Maxvorstadt est compact et plat, ce qui est le genre de géographie qui récompense une confiance paresseuse. La plupart des sites se situent dans une bande d’un kilomètre entre la Königsplatz et l’université, la marche et le vélo sont donc les modes de transport naturels. En métro, les lignes U2 et U8 passent sous le côté ouest par Königsplatz, Theresienstraße et Josephsplatz, tandis que les U3 et U6 desservent le côté est aux stations Universität et Odeonsplatz à la frontière. Depuis Universität, il faut compter environ six minutes de trajet pour Marienplatz sur U3/U6 ; depuis Königsplatz, le saut est similaire avec un changement, même si la marche jusqu’à la vieille ville ne prend que dix à quinze minutes de toute façon.

Le Jardin anglais, y compris la vague de surf de l’Eisbach près de la Haus der Kunst, est à cinq à dix minutes à pied de la bordure est. La Hauptbahnhof se trouve à la frontière sud, à quelques minutes à pied ou à un arrêt de métro, et de là, les S-Bahn S1 ou S8 vont directement à l’aéroport de Munich en 40 à 45 minutes environ. Un taxi met à peu près 30 à 40 minutes selon la circulation. Autrement dit : vous n’avez pas besoin de trop réfléchir à ce quartier. Maxvorstadt est conçu pour se déplacer à pied, avec le U-Bahn comme assurance et un vélo si vous voulez vous comporter comme les habitants.

Bon à savoir

Maxvorstadt — vos questions

Maxvorstadt est-il un bon quartier où séjourner à Munich ?

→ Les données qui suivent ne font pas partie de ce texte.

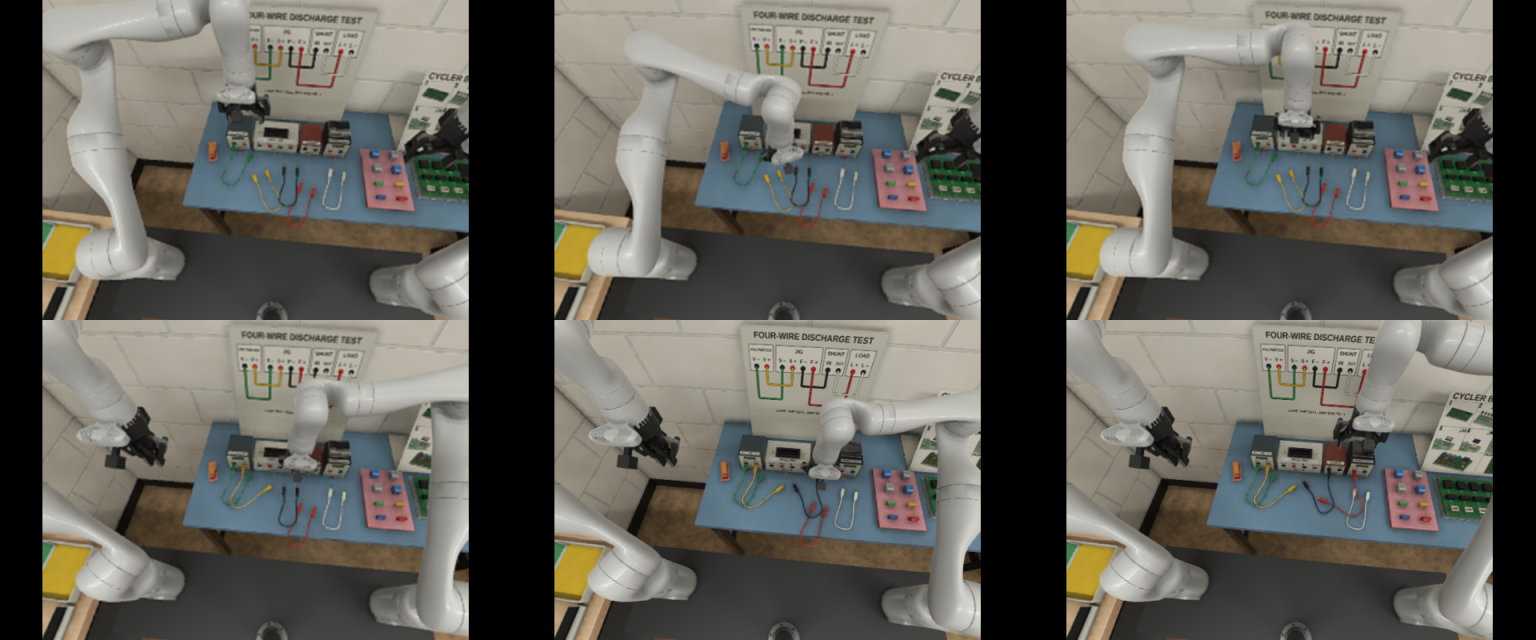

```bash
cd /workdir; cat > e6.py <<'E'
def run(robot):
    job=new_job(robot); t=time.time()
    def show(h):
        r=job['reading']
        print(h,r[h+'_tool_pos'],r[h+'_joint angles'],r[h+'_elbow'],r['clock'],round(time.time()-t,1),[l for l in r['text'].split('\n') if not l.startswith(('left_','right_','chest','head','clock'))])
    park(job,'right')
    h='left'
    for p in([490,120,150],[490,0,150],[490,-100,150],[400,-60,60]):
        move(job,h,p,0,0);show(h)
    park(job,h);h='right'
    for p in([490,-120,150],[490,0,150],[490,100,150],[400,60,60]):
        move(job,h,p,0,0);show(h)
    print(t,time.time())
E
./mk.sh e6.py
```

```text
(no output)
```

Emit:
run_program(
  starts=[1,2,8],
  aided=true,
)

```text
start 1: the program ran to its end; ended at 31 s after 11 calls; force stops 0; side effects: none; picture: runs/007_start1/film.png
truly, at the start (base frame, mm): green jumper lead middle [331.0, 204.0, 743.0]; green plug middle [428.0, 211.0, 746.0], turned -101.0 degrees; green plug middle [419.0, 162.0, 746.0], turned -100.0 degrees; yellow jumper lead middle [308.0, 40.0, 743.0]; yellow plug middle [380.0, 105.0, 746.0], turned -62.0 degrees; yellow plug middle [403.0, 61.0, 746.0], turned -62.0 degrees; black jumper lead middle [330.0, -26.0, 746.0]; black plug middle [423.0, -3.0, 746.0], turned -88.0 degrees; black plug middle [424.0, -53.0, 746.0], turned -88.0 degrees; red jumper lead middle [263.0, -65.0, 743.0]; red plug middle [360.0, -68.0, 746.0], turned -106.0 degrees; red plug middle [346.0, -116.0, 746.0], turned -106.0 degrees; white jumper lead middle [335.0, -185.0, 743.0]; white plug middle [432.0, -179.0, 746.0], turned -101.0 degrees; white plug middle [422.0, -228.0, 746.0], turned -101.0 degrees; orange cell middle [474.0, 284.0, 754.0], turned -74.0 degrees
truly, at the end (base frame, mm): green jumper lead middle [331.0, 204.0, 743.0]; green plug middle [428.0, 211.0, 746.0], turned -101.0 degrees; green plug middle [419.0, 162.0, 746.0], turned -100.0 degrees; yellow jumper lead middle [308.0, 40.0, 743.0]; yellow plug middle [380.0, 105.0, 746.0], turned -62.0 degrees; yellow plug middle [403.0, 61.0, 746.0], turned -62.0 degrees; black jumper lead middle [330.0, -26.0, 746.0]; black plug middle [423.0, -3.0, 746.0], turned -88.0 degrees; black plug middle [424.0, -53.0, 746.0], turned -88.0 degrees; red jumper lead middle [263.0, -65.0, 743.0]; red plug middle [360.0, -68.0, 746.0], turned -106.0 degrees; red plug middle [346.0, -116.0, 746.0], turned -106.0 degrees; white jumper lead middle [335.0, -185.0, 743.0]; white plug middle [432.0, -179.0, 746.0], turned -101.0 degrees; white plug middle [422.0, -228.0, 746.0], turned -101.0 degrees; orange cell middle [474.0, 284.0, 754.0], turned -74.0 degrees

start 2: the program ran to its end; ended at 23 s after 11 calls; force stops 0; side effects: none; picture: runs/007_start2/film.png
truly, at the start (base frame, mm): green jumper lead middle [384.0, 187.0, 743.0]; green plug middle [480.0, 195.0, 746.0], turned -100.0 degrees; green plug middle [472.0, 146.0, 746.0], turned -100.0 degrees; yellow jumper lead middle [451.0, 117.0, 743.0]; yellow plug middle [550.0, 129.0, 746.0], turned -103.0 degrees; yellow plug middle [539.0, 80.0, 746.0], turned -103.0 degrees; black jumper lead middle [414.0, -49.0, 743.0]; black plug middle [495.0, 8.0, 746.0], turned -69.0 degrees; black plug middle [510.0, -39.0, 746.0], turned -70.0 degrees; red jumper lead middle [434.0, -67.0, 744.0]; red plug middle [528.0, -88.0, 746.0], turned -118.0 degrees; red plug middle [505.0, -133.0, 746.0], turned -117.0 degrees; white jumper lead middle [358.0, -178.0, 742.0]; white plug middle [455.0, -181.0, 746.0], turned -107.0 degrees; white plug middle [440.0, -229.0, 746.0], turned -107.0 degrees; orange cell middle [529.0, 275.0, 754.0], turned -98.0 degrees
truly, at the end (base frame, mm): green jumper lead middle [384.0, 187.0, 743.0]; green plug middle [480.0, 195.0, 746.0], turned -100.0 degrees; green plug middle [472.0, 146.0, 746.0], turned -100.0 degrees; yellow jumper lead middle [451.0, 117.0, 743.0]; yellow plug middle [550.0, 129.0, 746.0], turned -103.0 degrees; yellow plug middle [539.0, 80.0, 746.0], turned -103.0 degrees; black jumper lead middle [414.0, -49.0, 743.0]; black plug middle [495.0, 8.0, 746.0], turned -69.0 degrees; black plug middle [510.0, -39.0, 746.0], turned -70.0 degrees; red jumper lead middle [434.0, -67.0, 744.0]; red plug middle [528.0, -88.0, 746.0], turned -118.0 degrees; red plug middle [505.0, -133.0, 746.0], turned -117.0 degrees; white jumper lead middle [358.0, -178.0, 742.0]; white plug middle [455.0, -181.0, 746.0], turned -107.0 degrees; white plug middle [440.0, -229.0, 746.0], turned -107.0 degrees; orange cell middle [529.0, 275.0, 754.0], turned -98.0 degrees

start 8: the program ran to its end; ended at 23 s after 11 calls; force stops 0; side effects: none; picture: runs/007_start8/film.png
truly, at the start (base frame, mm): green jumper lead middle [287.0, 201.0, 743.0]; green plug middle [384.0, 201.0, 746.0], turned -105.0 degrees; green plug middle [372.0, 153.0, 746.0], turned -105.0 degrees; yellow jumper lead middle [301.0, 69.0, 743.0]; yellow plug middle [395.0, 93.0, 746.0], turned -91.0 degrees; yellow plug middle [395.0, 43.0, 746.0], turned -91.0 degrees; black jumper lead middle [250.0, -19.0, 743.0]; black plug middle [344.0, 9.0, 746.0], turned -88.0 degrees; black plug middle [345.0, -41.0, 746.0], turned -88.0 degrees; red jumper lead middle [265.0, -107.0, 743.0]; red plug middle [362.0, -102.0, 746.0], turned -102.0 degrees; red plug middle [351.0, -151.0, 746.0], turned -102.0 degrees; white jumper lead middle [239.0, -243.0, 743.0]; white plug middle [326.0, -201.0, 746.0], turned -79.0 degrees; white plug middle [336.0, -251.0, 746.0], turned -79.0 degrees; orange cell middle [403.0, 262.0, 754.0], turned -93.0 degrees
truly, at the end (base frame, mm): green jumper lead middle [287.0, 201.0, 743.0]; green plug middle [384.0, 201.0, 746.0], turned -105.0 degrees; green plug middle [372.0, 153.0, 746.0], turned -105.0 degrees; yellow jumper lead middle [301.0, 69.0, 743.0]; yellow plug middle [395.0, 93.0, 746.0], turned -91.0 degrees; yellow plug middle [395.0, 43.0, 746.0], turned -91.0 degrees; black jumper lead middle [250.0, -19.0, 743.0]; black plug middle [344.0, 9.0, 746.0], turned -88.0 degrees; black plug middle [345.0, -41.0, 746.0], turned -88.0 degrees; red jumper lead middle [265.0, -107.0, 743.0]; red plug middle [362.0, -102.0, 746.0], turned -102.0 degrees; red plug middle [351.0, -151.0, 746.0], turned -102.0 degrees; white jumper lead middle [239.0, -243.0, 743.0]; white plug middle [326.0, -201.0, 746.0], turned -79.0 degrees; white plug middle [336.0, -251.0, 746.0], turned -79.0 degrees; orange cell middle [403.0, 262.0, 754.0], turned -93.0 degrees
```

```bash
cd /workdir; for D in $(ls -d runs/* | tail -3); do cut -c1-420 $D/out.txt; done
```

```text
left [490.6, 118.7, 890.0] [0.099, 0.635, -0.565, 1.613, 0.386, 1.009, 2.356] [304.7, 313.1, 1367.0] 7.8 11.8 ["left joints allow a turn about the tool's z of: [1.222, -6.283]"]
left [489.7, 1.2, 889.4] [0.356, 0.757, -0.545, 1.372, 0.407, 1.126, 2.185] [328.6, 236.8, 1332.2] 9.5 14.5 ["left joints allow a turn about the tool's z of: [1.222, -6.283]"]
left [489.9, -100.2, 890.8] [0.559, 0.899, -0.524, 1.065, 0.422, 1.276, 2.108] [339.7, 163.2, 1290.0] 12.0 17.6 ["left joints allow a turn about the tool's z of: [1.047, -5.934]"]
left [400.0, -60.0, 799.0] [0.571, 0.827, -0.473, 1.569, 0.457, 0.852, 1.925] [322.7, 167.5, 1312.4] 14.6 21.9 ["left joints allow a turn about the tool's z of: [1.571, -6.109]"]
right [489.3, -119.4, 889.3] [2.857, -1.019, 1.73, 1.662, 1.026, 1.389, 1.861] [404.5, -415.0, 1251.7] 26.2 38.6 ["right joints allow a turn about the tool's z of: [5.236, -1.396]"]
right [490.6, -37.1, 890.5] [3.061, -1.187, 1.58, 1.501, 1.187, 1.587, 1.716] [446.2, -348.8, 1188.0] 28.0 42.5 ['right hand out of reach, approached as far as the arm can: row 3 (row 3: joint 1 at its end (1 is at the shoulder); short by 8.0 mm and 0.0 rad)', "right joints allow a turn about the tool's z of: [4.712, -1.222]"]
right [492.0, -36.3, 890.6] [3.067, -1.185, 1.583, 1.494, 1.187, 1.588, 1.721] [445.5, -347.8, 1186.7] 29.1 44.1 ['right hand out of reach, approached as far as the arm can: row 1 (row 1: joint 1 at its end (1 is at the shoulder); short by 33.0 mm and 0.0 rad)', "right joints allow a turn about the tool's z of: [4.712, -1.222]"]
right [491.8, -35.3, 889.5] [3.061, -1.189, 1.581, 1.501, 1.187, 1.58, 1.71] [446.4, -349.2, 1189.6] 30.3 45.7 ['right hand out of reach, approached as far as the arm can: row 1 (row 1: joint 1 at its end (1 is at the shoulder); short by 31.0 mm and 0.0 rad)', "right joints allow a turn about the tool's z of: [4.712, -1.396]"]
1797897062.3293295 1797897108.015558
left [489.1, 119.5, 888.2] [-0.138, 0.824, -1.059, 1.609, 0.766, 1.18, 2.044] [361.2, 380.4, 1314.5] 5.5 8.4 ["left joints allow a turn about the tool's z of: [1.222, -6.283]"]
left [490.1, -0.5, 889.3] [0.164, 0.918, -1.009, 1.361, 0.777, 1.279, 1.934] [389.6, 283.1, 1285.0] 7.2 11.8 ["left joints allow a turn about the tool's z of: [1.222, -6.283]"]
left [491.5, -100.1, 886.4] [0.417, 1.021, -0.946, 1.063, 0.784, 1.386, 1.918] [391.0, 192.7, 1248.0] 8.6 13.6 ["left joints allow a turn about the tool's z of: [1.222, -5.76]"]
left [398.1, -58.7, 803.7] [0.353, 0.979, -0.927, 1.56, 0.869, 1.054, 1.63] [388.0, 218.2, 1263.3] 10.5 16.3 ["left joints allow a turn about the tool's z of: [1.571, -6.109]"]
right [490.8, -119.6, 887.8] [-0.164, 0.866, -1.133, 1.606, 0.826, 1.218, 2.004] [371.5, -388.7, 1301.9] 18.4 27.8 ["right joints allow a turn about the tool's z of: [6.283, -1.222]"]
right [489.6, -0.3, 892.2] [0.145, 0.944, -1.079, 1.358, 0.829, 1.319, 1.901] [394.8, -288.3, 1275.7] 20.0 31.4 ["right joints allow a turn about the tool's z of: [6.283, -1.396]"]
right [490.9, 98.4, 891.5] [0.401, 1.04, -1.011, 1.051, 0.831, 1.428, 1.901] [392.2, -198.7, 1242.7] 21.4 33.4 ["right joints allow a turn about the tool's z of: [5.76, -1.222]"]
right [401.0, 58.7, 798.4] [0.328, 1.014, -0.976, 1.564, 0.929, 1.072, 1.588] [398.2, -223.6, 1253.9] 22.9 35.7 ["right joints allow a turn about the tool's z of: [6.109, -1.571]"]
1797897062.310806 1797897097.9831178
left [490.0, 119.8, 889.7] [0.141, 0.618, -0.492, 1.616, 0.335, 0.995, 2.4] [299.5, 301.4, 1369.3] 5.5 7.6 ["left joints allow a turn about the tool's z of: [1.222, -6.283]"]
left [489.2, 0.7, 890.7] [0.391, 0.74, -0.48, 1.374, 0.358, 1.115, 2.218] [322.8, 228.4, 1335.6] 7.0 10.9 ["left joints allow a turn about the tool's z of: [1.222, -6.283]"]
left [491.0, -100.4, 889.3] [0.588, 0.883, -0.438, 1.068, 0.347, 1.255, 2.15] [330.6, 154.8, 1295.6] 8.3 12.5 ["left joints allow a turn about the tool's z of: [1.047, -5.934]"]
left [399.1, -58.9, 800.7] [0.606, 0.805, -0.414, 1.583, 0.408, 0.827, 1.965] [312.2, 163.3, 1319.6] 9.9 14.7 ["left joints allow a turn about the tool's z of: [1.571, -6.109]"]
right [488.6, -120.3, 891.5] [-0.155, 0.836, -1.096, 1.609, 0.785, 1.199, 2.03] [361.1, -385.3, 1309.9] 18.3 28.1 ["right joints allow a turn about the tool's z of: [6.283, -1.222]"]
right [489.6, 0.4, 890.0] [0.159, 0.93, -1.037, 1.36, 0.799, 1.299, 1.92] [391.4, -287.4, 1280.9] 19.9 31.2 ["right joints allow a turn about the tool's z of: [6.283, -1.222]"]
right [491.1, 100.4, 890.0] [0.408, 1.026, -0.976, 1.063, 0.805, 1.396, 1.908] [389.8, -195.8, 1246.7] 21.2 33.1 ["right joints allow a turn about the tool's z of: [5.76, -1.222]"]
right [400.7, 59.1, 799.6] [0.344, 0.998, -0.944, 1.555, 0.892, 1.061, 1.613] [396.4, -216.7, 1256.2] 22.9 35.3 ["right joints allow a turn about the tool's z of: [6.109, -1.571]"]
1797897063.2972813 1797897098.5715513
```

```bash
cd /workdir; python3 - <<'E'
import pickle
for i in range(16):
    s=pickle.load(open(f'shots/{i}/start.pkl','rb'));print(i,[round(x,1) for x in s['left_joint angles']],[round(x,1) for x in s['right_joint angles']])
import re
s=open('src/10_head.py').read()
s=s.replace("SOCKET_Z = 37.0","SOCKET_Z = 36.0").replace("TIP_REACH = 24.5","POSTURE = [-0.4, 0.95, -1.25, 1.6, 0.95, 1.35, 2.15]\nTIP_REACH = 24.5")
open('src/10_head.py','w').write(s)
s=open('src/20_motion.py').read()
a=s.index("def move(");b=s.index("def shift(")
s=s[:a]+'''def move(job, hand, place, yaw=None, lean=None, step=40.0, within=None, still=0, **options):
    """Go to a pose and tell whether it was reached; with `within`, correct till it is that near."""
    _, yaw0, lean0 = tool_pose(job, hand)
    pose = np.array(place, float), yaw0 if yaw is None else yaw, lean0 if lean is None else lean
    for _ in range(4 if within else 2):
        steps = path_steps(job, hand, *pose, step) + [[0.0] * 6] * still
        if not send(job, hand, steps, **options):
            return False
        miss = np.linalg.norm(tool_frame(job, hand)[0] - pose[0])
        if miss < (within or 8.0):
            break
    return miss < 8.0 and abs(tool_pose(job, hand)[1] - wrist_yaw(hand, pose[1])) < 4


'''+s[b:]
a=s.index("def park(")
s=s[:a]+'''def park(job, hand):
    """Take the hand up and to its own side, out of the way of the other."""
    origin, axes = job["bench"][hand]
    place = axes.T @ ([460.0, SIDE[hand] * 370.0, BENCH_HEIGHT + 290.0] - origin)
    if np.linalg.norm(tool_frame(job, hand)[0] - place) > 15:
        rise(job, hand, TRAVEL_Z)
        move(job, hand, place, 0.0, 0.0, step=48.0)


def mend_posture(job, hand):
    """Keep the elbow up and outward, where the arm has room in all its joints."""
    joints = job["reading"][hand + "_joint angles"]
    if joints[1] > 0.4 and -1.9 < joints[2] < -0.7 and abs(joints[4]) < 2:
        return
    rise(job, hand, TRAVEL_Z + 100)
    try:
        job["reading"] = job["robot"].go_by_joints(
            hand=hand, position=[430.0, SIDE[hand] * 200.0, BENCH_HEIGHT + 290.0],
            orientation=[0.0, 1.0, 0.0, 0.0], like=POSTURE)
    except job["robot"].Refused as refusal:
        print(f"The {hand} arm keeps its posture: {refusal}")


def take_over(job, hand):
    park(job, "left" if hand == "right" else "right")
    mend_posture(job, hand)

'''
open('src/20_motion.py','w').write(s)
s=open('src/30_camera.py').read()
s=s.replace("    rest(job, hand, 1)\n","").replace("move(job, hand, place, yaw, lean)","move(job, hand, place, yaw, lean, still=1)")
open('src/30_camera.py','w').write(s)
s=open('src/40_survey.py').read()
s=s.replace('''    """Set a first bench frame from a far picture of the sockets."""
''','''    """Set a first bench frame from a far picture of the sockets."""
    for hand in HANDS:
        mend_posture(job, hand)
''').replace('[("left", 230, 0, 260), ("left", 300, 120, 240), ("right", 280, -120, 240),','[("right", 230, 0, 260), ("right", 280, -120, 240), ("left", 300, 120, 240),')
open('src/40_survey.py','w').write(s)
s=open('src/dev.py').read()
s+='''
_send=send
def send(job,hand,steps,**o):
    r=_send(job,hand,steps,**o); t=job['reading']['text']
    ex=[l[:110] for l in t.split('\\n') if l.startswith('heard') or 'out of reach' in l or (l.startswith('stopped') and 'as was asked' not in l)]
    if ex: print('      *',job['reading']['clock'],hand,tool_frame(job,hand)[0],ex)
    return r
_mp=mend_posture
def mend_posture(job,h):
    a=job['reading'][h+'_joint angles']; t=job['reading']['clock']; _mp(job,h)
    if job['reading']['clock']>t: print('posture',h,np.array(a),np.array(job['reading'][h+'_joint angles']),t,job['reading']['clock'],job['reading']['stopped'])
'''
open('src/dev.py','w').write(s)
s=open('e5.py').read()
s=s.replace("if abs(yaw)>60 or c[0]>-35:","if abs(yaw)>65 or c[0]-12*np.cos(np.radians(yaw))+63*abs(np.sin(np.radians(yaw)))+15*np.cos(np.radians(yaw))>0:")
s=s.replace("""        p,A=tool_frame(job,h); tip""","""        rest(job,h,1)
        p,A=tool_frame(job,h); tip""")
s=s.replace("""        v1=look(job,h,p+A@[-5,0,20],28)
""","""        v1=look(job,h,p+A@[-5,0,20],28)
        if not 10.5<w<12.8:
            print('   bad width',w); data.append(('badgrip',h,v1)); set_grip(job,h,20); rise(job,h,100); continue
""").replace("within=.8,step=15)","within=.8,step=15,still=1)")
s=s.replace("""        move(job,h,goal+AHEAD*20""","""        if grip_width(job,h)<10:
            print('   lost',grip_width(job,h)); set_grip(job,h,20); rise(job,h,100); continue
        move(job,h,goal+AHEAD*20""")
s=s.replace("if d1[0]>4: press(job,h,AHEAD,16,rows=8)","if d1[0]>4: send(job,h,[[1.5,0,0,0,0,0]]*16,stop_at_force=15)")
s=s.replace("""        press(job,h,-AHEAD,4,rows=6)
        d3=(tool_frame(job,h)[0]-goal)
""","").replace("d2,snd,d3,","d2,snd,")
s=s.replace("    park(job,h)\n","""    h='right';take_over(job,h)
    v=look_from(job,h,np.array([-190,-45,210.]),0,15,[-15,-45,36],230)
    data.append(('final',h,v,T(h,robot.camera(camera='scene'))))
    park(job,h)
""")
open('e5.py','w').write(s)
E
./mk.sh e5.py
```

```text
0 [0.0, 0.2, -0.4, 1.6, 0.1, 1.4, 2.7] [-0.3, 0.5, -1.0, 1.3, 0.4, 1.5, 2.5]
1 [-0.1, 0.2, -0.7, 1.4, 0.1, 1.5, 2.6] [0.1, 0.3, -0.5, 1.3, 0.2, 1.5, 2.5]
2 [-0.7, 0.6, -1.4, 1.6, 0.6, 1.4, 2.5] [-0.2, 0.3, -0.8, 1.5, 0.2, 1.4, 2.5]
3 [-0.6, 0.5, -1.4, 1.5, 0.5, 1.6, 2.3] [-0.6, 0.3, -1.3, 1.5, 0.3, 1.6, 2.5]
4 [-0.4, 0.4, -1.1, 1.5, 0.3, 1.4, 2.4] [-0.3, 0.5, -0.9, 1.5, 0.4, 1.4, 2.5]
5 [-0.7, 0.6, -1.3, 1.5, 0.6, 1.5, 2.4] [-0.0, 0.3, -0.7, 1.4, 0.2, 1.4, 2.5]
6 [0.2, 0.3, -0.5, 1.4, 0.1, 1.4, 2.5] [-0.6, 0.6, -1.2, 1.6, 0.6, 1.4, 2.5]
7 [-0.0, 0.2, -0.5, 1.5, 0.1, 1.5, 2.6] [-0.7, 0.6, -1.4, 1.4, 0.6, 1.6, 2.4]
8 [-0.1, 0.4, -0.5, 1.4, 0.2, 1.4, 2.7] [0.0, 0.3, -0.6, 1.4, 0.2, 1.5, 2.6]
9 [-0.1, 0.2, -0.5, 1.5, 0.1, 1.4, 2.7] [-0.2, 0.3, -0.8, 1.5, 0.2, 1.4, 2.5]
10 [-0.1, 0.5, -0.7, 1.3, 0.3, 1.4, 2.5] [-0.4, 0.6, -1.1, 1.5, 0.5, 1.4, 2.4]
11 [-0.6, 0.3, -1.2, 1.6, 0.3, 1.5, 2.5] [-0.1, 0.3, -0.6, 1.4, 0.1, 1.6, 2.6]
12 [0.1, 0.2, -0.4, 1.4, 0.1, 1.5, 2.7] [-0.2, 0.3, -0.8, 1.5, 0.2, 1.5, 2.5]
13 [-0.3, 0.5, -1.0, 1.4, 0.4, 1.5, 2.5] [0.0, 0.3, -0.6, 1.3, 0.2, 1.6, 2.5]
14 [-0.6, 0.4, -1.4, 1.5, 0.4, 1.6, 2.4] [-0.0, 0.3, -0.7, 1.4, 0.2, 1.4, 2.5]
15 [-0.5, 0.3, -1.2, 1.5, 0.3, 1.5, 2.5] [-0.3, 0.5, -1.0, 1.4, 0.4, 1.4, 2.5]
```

Oui. C’est l’une des meilleures bases de Munich pour un retour ou un voyage axé sur la culture : calme, local, bordé d’arbres, avec les Pinacothèques et tout le Kunstareal à deux pas, des prix raisonnables pour les cafés et bars, et une promenade facile jusqu’à la vieille ville et au Jardin anglais. La contrepartie, c’est la vie nocturne — bars étudiants et pubs historiques, pas de boîtes de nuit.

Maxvorstadt est-il sûr ?

Tout à fait. C’est l’un des quartiers résidentiels et étudiants les plus paisibles de Munich, agréable de jour comme de nuit. Près de la Hauptbahnhof après la tombée de la nuit, adoptez la prudence propre à toute grande ville, surveillez votre sac dans les files d’attente des musées et attachez bien votre vélo.

Combien de temps faut-il prévoir pour les musées de Maxvorstadt ?

Prévoyez au moins une journée complète, et deux si vous êtes un amateur d’art sérieux. Les trois Pinacothèques à elles seules peuvent occuper une journée ; ajoutez le Museum Brandhorst, la Lenbachhaus et la Glyptothèque, et vous avez deux journées bien remplies.

Maxvorstadt est-il un quartier où l’on peut se déplacer à pied ?

Oui, tout à fait. La plupart des sites principaux se trouvent dans une bande compacte entre la Königsplatz et l’université, et la vieille ville ainsi que le Jardin anglais sont tous deux à quelques minutes à pied.